Arriving back at London Paddington this evening, I didn’t know how to feel. I’d had a relaxing whole day with my friend, and enjoyed the atmosphere and the surroundings of Falmouth much so, that I lightly citied an idea to book one more night there by myself, just so I could open my curtains to the gleaming horizon. I walked through the station barriers and immediately felt a rush of difference. Of course firstly, this was London again so the rush and fervour of people were everywhere, and secondly it was the time where people had finished work and was crowding the underground gates, hoarding the floors and seemingly snatching every ounce of free space there was.

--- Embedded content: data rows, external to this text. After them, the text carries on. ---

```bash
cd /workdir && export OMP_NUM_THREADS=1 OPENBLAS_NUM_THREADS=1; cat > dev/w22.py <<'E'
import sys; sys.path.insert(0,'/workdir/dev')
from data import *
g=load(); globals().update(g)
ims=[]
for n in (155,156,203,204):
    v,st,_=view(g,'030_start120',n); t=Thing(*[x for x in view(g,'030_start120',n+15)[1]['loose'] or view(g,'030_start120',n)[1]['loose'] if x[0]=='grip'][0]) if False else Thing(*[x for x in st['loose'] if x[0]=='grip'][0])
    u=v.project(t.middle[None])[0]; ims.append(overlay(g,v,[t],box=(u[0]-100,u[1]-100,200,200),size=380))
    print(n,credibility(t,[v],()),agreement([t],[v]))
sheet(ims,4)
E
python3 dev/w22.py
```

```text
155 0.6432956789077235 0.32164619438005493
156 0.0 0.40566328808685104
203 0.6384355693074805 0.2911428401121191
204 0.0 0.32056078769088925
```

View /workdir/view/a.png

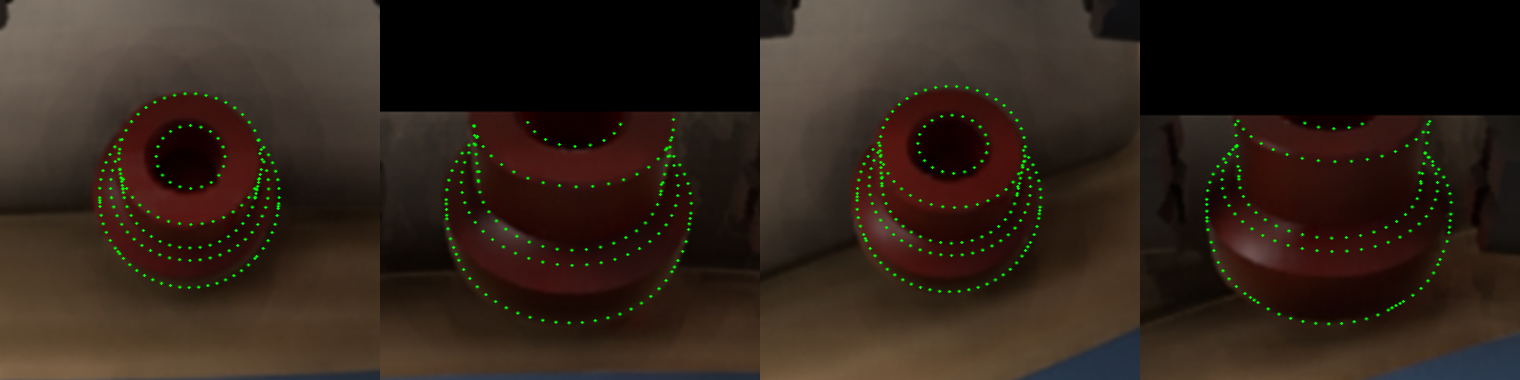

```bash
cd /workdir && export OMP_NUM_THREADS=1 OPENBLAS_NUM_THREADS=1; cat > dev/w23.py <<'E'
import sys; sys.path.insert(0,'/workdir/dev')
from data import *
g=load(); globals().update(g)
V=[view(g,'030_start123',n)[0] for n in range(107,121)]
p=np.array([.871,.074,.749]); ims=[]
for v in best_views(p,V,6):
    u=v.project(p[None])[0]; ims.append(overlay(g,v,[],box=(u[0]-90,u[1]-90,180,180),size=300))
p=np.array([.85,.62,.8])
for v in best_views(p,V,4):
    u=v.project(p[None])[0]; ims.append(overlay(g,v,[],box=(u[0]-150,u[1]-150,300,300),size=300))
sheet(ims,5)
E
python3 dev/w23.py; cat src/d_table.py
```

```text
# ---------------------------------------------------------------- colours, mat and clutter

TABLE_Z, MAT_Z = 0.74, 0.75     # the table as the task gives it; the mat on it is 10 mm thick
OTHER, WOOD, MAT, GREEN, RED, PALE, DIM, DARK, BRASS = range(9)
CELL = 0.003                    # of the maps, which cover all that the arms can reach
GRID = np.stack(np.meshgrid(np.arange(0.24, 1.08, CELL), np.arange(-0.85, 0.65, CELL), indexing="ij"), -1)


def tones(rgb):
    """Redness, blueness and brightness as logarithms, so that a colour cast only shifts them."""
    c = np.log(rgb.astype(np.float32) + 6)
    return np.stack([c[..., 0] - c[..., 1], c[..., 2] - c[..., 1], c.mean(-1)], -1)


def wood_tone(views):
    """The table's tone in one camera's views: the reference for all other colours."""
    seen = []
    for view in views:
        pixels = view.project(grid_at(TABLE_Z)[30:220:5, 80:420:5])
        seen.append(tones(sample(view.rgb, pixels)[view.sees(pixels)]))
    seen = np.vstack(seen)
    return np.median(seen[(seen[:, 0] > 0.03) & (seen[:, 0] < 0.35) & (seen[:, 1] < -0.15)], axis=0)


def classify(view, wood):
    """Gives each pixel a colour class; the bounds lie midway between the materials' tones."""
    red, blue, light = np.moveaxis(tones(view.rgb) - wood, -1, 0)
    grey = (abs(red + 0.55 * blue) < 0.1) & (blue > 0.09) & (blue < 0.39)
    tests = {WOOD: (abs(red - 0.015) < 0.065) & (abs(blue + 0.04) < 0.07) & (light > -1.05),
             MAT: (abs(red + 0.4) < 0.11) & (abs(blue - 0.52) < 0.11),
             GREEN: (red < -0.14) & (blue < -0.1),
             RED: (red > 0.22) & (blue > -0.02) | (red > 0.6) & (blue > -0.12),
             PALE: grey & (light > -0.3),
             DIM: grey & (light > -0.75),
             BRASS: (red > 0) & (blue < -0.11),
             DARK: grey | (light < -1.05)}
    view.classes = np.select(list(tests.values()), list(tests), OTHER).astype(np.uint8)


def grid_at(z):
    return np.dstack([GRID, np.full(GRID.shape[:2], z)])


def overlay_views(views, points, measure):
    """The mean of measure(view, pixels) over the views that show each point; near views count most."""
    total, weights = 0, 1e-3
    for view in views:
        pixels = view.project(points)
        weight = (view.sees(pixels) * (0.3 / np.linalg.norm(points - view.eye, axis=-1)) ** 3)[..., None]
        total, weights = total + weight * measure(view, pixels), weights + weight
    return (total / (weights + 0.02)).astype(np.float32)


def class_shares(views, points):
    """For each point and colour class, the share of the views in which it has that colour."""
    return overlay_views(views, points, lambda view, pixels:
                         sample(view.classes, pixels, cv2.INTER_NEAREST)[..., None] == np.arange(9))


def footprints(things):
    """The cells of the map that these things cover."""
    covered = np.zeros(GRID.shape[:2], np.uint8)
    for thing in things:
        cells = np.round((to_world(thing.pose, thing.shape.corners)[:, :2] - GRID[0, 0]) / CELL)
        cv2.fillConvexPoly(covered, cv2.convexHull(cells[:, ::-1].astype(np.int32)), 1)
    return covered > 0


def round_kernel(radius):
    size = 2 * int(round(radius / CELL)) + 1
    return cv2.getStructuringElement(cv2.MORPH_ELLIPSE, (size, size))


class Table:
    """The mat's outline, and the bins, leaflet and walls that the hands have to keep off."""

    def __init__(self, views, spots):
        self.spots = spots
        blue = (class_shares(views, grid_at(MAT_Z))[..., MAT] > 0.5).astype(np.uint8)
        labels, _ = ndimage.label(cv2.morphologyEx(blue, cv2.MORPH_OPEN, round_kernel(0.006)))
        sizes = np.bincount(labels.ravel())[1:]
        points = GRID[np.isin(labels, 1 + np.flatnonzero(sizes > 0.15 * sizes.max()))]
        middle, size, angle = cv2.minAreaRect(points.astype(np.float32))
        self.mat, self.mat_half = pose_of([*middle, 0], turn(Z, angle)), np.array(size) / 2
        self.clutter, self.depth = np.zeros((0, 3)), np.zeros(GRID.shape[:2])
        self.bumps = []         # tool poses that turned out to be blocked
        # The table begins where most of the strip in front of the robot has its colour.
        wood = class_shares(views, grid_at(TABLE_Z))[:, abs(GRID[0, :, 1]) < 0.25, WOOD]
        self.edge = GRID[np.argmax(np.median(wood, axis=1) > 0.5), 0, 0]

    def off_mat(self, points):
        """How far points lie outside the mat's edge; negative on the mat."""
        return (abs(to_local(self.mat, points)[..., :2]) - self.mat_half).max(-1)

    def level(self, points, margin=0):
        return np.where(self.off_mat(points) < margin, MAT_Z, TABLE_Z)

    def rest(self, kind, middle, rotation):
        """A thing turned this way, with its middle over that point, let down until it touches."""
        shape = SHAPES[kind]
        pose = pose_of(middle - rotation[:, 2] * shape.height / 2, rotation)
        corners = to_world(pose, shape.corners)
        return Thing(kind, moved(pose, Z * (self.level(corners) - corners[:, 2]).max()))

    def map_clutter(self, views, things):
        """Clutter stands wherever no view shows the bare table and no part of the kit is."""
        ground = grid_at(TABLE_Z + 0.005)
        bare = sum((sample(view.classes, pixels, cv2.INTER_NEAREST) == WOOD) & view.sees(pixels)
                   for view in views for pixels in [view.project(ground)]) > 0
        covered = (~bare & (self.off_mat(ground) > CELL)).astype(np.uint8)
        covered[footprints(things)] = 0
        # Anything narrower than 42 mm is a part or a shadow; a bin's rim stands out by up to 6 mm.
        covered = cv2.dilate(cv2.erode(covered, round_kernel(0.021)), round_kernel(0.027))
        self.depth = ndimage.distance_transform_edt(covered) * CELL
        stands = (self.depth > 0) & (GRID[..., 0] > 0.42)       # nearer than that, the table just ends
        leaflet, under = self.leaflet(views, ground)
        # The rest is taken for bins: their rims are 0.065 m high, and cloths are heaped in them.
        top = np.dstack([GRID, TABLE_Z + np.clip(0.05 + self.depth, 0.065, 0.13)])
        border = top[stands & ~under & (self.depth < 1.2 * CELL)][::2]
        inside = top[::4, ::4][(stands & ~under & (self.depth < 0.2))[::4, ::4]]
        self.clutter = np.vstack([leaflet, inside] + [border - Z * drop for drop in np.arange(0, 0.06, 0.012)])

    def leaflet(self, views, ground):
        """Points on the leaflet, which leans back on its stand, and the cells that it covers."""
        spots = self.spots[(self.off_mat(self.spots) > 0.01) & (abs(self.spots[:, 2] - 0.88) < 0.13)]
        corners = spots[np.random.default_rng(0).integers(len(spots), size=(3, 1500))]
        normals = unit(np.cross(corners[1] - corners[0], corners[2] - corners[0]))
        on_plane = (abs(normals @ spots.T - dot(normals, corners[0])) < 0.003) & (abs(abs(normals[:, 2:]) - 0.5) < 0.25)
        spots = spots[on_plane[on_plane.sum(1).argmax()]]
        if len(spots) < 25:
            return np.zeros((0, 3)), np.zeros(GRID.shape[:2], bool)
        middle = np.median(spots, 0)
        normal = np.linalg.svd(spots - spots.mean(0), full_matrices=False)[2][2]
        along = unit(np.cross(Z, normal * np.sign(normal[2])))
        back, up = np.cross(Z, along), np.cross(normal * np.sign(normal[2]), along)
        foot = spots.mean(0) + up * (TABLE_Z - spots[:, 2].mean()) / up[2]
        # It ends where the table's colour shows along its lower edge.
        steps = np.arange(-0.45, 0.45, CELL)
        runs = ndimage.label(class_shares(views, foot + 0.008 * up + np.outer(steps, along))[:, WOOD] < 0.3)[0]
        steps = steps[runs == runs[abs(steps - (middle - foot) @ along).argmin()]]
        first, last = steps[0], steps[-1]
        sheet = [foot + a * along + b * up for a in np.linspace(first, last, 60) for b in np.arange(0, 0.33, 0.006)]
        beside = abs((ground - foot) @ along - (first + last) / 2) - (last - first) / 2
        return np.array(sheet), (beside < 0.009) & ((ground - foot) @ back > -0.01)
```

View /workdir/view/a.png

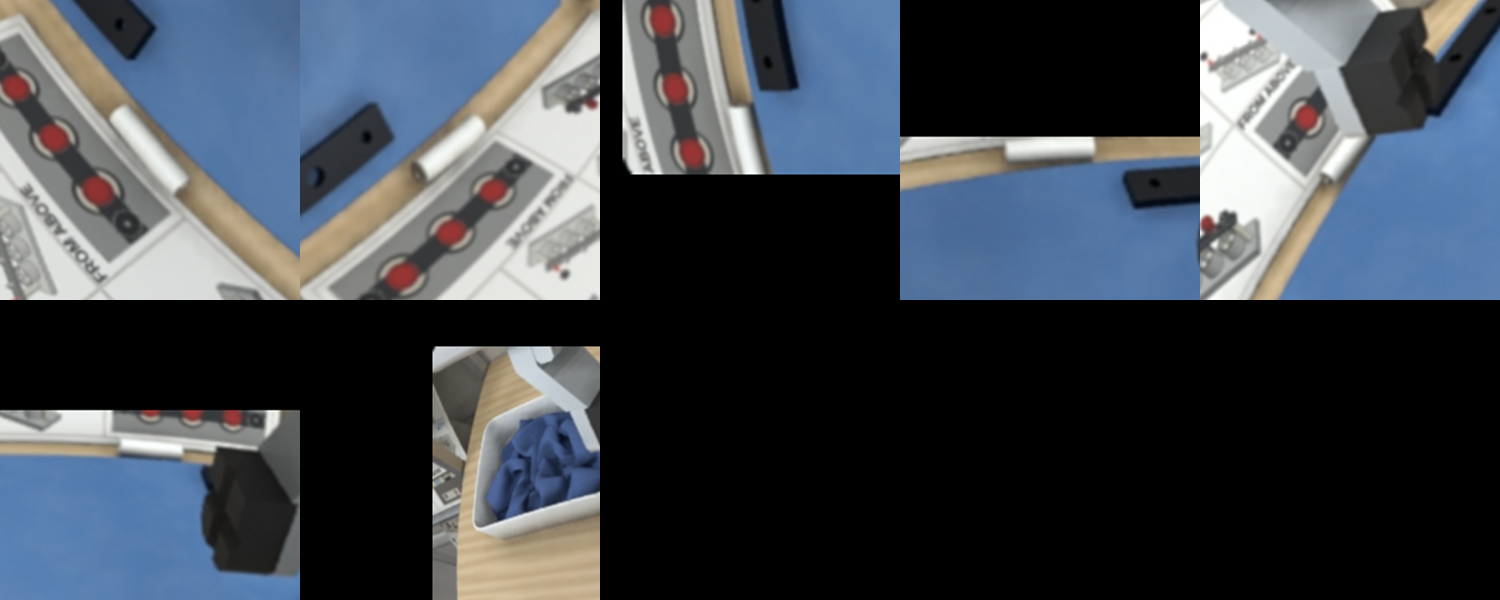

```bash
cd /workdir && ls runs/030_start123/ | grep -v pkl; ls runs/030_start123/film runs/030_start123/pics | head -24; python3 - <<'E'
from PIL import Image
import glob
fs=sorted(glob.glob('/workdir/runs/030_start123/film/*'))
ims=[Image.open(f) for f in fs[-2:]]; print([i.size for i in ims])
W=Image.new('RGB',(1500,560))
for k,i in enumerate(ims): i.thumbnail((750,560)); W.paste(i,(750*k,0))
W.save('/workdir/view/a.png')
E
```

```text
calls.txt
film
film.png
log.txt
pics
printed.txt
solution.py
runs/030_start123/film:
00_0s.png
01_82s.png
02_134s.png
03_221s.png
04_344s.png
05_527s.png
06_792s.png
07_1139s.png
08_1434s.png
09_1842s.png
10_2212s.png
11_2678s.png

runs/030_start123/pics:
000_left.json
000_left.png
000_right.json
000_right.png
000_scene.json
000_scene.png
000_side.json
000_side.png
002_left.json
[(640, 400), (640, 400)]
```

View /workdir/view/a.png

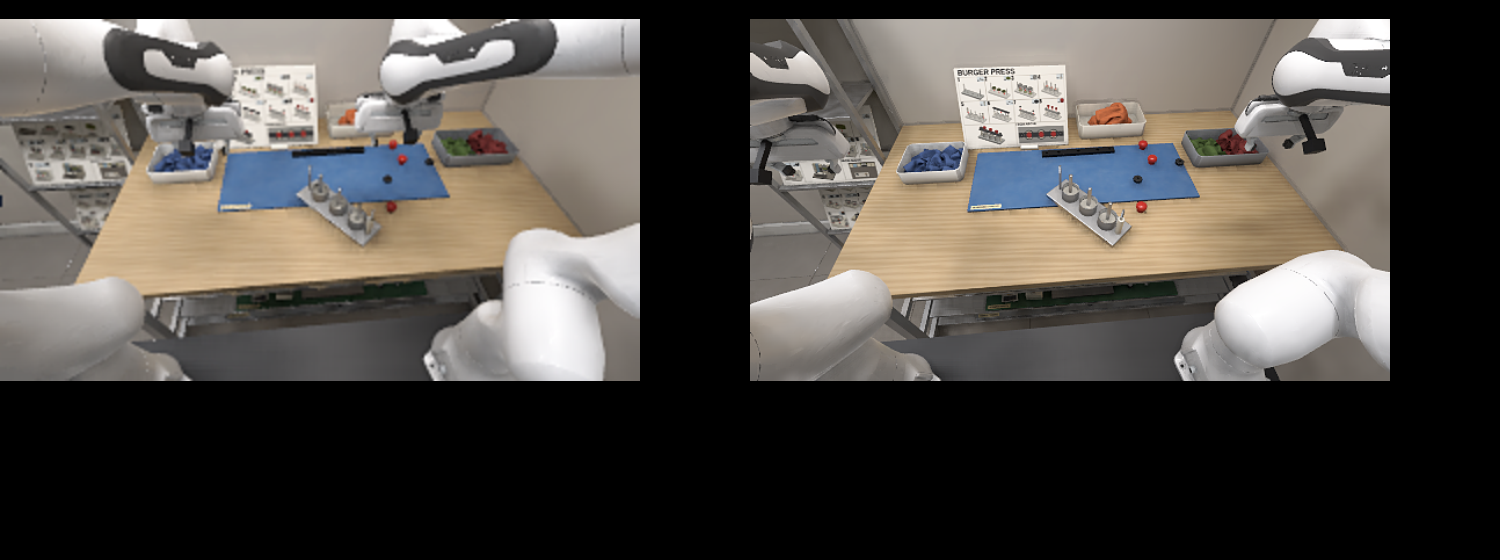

Out of the four missions I went to accomplish, all were sustained well, except my question of my future. I know I want to go to university next year for absolute, one hundred percent certain. Dee had a point in what she said on Saturday: ‘I like it here because of the sea and also this will probably be the only chance I have to live here. If I want to pursue writing, I’ll probably have to go back into the city. I mean, there isn’t really much opportunity here’. She has a valid point. Creatively, the city is the best place, but to conform and hone my ability to study and my motivations, I do believe that a University situated in a place such as Cornwall would do me well for three years. This of course, is going to be utilized and I do not think that I would go to Cornwall; however if I can find a University near a beachside, I can’t help but think that it may do my mind many wondrous favours.